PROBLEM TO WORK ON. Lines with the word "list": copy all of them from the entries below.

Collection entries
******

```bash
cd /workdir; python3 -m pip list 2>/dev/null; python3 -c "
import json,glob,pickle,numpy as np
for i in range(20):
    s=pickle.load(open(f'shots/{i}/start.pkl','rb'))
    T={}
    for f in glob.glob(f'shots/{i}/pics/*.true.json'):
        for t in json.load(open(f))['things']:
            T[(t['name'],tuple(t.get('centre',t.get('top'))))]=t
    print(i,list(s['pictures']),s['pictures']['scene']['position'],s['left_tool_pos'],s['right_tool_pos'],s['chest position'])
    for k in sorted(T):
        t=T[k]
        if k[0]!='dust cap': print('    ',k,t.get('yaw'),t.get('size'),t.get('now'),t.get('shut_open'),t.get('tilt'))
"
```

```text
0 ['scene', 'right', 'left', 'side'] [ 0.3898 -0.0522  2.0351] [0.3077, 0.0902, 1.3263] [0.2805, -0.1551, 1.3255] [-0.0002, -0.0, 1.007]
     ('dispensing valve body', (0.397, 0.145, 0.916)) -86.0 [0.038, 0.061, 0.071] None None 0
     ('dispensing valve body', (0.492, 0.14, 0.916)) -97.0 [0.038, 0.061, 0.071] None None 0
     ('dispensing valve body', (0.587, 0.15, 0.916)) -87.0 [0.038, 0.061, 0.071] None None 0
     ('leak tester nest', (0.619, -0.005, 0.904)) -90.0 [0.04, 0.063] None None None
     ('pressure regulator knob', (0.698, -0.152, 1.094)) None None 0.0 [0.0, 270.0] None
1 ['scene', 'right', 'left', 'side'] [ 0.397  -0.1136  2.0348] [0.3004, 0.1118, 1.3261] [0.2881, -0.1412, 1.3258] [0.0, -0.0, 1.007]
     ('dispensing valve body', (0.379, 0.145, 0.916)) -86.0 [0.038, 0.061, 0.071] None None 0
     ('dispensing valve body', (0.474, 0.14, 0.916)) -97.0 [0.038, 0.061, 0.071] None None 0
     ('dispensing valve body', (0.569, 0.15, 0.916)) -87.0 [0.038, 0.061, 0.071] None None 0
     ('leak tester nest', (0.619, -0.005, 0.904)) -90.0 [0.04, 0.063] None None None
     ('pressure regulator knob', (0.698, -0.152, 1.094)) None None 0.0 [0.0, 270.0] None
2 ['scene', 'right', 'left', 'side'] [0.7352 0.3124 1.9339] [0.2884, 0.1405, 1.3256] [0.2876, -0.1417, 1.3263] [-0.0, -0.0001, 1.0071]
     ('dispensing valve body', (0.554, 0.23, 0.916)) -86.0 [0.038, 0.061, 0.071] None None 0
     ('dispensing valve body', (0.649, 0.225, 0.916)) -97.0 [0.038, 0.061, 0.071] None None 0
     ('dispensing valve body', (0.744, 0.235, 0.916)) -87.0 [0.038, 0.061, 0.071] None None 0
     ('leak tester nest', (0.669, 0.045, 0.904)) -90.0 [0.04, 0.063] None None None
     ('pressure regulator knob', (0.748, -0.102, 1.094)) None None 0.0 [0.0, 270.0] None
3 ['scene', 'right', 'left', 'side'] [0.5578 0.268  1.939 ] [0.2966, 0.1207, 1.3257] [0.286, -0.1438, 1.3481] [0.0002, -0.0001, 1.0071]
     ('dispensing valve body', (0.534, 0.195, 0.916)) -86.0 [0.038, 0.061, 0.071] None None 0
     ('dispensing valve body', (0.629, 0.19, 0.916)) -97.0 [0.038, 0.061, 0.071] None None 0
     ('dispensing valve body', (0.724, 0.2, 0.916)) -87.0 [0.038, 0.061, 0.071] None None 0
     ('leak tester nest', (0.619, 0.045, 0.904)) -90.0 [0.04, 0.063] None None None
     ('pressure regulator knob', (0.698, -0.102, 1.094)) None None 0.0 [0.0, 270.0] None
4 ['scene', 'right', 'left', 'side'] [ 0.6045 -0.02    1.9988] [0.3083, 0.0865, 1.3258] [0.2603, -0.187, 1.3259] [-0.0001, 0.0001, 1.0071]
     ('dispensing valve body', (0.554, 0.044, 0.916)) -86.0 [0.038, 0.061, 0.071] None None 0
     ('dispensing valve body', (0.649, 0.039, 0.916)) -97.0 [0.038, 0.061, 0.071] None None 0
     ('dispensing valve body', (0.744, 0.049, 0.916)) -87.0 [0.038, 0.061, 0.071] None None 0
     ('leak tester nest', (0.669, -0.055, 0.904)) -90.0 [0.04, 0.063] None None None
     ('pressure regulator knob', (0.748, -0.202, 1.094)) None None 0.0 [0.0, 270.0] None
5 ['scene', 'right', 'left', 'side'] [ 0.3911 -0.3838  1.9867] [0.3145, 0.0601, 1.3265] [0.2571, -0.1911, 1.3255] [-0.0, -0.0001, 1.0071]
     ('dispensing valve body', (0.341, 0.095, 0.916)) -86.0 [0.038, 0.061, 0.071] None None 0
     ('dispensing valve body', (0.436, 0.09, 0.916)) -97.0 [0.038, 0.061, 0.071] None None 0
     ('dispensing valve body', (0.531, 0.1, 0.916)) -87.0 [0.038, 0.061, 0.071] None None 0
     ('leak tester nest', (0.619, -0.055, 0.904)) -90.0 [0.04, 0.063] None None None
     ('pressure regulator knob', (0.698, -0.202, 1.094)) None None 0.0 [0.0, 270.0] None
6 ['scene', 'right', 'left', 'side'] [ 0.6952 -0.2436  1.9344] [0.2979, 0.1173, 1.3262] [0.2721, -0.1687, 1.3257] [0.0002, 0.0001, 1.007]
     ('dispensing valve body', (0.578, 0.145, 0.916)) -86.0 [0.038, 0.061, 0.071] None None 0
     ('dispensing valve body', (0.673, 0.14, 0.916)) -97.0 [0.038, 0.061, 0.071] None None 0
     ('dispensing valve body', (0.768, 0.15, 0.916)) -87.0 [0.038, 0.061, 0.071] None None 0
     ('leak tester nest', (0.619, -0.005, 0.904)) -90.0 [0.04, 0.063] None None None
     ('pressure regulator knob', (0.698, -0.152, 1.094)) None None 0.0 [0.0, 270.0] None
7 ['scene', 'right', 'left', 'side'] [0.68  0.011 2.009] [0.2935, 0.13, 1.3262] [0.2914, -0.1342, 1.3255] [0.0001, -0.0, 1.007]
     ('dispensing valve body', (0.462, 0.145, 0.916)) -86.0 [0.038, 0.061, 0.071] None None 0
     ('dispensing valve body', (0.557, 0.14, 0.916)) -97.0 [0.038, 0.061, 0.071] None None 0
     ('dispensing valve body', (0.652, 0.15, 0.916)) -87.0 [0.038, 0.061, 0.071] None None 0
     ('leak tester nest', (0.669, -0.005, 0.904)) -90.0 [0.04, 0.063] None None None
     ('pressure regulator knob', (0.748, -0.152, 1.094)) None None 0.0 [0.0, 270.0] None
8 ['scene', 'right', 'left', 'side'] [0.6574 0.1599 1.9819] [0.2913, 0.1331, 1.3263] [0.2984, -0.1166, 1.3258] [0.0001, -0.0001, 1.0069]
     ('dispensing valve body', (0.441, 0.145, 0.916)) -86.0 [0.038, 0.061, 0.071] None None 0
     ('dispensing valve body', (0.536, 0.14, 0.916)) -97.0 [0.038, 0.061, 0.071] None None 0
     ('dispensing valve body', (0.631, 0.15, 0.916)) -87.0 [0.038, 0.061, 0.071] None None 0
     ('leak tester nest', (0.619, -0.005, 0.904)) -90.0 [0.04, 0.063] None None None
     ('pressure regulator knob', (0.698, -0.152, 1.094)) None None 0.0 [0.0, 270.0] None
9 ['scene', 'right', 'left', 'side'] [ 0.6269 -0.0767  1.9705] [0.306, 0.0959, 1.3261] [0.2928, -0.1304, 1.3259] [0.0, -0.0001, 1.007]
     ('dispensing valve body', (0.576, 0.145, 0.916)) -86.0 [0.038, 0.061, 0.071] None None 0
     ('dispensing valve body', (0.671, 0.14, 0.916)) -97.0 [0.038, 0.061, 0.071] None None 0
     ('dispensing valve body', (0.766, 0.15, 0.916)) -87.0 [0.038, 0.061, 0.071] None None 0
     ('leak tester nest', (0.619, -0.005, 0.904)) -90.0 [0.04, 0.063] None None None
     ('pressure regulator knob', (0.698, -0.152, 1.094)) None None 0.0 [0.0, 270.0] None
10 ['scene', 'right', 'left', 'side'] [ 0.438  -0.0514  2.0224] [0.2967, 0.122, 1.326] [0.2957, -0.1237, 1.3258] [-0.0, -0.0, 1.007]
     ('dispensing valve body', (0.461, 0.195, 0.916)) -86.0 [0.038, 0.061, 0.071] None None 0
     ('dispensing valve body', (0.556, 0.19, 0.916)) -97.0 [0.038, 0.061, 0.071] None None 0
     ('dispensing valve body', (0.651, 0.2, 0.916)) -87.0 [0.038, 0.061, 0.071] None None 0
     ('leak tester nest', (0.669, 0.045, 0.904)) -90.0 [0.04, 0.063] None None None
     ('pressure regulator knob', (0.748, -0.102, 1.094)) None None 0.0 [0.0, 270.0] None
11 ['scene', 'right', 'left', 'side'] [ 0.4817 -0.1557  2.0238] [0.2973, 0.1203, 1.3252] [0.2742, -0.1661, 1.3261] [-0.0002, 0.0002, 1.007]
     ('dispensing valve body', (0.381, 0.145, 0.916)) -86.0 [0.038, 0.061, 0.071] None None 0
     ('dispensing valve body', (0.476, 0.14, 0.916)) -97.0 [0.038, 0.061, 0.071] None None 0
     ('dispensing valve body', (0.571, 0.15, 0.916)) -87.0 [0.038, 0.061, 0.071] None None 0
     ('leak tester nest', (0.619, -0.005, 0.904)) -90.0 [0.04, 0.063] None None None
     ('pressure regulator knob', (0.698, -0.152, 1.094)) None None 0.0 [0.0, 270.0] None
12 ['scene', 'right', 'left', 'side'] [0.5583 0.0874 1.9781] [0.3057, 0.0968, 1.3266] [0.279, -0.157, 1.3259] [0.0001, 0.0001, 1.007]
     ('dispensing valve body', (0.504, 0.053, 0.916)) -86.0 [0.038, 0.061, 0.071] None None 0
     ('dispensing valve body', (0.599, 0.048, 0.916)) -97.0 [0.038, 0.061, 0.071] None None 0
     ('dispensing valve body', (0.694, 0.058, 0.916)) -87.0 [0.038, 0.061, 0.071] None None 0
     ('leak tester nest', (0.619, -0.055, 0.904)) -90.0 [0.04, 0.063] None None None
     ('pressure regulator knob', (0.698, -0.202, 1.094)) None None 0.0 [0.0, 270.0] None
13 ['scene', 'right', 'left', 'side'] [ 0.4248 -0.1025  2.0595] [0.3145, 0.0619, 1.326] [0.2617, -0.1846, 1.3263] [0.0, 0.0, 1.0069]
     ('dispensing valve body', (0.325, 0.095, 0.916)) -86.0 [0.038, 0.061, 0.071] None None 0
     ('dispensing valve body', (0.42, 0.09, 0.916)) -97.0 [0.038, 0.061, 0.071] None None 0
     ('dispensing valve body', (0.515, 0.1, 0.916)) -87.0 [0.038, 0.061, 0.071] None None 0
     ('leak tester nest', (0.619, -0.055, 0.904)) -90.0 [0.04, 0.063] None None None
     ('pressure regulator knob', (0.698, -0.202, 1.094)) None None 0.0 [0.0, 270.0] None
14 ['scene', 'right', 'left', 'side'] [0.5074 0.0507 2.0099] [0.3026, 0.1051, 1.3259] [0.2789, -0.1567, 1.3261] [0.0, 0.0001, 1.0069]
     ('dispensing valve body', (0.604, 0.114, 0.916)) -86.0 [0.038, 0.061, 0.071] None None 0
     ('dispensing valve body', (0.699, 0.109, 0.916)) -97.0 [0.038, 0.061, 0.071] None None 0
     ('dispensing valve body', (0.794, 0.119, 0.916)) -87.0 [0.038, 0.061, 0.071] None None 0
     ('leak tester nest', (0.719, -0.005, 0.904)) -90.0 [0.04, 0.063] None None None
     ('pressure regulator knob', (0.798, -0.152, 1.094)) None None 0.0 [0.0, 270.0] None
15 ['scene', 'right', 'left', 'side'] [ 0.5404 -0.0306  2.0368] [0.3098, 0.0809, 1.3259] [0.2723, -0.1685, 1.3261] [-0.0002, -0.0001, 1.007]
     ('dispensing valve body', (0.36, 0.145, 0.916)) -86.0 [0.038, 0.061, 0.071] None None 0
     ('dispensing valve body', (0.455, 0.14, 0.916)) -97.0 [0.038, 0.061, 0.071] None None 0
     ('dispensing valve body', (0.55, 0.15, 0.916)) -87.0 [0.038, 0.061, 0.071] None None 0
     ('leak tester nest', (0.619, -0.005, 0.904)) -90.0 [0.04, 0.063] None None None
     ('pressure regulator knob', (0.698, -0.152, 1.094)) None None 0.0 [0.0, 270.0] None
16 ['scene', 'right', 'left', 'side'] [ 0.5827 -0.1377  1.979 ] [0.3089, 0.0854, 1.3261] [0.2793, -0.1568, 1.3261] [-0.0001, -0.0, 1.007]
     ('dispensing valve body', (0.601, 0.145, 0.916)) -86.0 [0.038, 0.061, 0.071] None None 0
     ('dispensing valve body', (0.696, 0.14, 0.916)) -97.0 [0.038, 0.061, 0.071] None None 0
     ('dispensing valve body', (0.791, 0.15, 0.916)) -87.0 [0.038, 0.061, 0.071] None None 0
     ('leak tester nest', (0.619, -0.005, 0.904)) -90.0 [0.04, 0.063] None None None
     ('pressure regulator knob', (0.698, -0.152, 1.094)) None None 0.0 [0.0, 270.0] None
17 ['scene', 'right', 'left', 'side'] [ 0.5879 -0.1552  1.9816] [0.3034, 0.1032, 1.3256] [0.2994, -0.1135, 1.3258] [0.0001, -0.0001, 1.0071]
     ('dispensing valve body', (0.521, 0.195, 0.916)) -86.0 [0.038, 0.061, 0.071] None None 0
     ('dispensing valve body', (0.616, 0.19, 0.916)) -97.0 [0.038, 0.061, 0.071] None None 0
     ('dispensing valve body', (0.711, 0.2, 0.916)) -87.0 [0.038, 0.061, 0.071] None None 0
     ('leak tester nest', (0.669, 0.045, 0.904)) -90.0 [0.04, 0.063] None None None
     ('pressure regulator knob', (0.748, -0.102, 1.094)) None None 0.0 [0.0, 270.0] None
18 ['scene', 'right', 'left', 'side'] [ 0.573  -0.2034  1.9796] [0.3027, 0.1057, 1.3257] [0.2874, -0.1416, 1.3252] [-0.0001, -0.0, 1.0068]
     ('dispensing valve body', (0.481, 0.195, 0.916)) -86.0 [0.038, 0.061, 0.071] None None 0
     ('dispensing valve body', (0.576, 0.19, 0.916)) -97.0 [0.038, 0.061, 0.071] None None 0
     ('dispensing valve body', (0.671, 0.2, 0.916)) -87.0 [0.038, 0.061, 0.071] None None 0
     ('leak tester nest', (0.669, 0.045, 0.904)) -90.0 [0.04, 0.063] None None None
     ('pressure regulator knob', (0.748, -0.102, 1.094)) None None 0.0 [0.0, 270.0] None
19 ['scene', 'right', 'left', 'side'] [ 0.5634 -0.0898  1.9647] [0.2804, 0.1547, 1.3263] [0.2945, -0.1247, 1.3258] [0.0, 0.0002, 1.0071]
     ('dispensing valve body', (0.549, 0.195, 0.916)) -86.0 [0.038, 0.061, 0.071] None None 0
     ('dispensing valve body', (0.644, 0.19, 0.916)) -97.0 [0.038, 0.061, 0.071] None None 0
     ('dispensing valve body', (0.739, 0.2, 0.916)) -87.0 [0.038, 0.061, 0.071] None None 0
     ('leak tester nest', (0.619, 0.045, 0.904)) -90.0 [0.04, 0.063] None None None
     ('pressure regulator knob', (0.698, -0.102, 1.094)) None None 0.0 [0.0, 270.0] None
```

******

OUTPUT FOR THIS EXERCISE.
cd /workdir; python3 -m pip list 2>/dev/null; python3 -c "
    print(i,list(s['pictures']),s['pictures']['scene']['position'],s['left_tool_pos'],s['right_tool_pos'],s['chest position'])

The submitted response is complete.